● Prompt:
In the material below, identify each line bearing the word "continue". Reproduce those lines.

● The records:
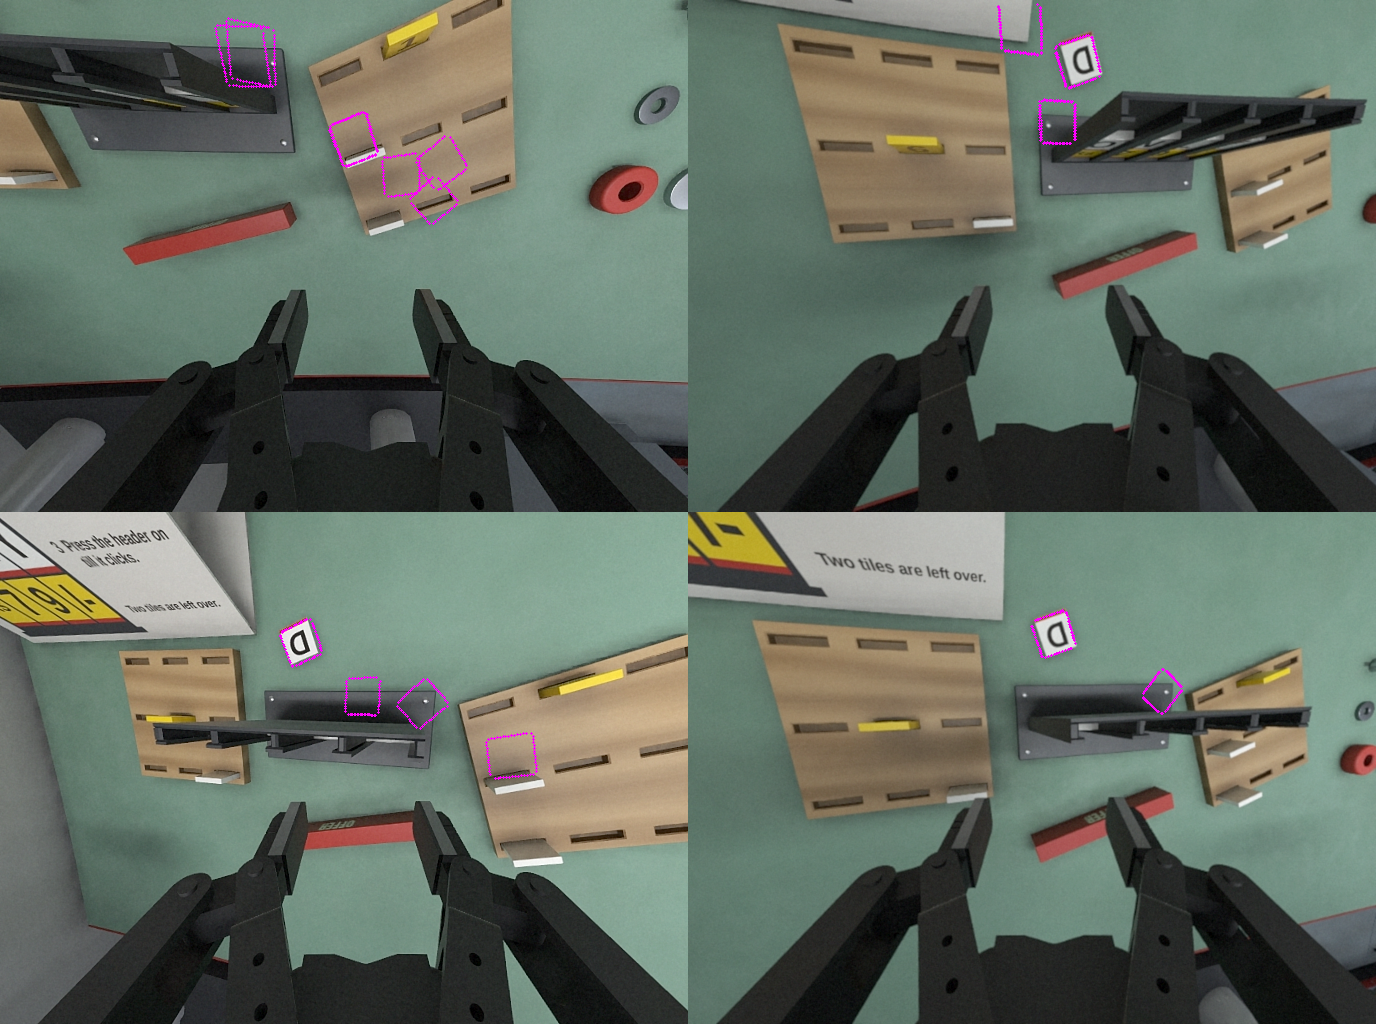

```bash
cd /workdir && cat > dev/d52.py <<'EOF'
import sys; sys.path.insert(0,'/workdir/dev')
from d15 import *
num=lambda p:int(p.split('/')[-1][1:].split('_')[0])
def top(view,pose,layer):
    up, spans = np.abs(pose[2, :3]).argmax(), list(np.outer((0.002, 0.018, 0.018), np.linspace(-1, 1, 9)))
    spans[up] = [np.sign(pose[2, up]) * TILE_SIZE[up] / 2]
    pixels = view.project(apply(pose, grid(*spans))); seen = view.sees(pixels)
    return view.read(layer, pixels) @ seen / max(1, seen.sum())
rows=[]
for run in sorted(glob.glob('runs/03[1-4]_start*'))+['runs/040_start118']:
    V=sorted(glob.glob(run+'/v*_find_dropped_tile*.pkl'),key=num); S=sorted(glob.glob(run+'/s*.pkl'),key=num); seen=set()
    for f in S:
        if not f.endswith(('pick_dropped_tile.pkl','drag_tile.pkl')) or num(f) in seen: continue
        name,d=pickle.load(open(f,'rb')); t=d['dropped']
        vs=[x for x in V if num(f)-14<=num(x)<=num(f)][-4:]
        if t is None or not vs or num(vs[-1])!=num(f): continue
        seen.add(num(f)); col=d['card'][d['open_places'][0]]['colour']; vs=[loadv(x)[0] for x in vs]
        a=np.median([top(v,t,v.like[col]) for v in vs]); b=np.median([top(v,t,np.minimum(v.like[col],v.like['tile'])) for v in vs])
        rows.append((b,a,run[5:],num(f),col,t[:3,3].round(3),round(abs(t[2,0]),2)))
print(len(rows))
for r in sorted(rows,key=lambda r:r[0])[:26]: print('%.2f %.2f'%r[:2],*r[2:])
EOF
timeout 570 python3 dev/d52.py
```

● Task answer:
        if not f.endswith(('pick_dropped_tile.pkl','drag_tile.pkl')) or num(f) in seen: continue
        if t is None or not vs or num(vs[-1])!=num(f): continue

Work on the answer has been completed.